Неугомонному де Грие пришлось замкнуться под крыльцом и тише воды, ниже травы до утра дожидаться подруги.
Утром, когда любовная парочка возобновила церемонии, гостья сказала:
— Мне не то чтобы грустно или завидно, а как-то вдруг сделалось ясно то, чего у меня нет… Даже не то чтобы нет… Просто кошке даровано больше, чем мне. А ведь я тоже кошечка.
И, взяв плед, обволокла себя им на диване, свернулась, затмив круг ломких теней, которые посылало солнце сквозь листья.
Потом прозвучало:
— Можно, я в дубраву пойду? Не то, упаси бог, наткнусь на их брачевание.

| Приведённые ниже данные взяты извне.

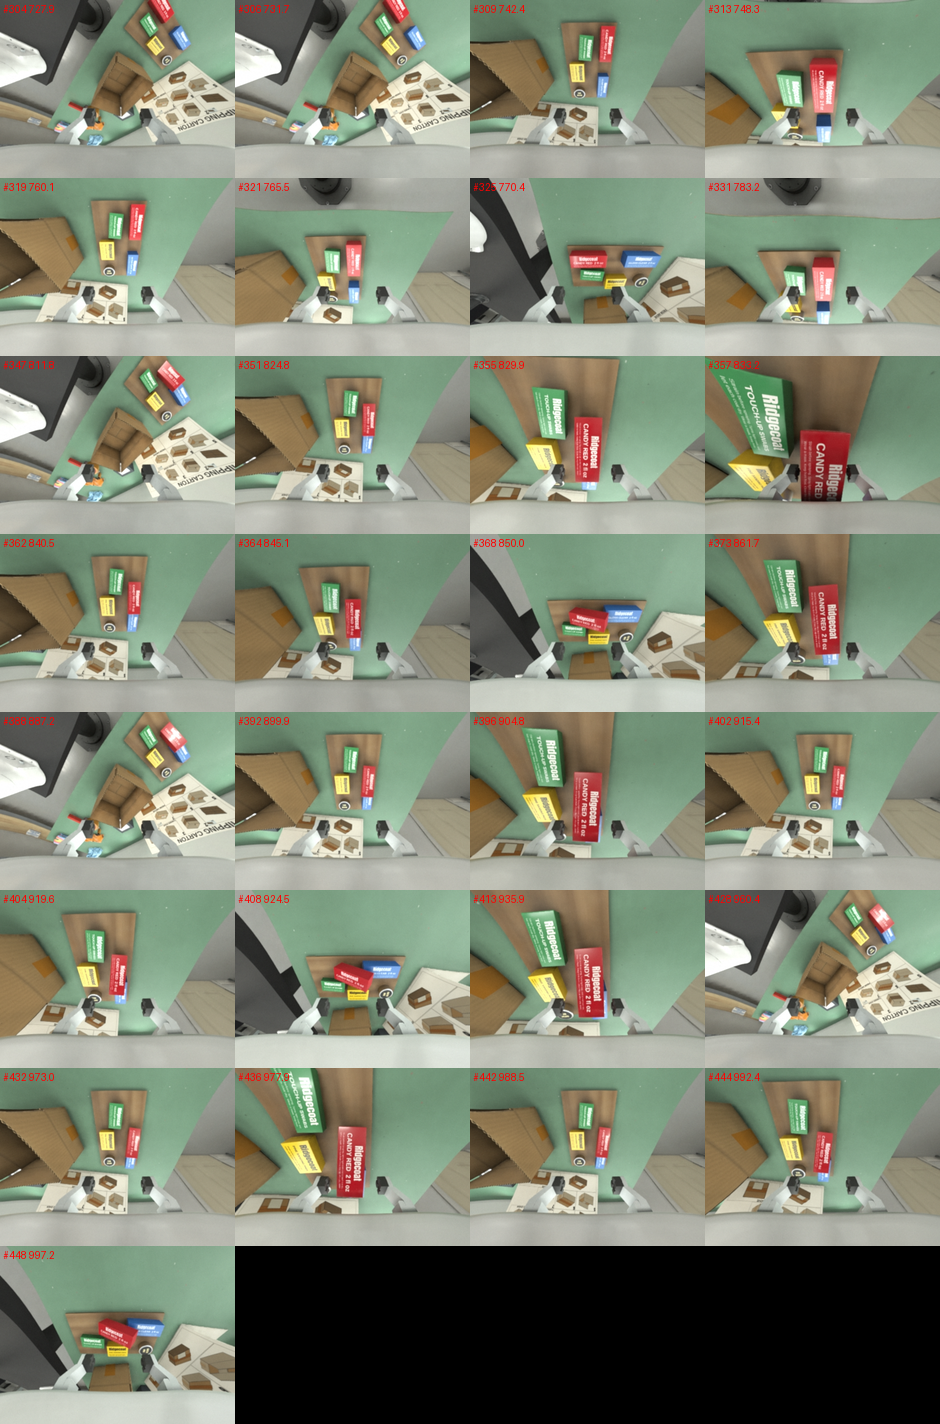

И тихо, покорно двинулась к калитке, проследовала мимо ограды, вся в белом, бледная, с темными волосами. Вернувшись в полдень, пролепетала:
— А я тебе веночек принесла. Можно, я на тебя надену?
Легко представить, что выражало мое лицо под этим веночком, когда руки по локоть в глине, которую месишь, собираясь замазывать раны деревьев. Конечно, безмятежностью Флоры оно не отличалось.
Все эти дни стояла жара, и она продолжалась, но для гостьи это была только хорошая погода, потому веночков набралась целая горка. В конце концов я спровадила все на помойку и тем выместила досаду на беса безделья, который уводил ум моей гостьи лишь в одну сторону, где она чувствовала себя как рыба в воде.
— Вот я была молодая и козлоногая, — начинала она, — а любовник у меня был на сорок лет старше…
Выкладыванию растопки для будущего костра такие высказывания явно мешали. Я замирала с раскрытым ртом, все забывала, и башенка щепок рушилась.
— Мы располагались нагие, — продолжала она, — и тонкая полоска дамасской стали зависала над нами.
А у меня тем временем рассыпались все спички из коробка, словно и на них находил непонятный дурман. С костром тормозилось. Чайник рядом оставался холодным, потому что без огня какой кипяток, электричество же в домике отключили, а газовой плиты не имелось. Суп из топора тоже чего-то ждал в кастрюле под яблоней, а денег на более интересное кушанье никто не собирался давать. Тем более святой дух, который взял на себя лишь заботу о наших талиях и сократил их как следует, о более же важных вещах не подумал.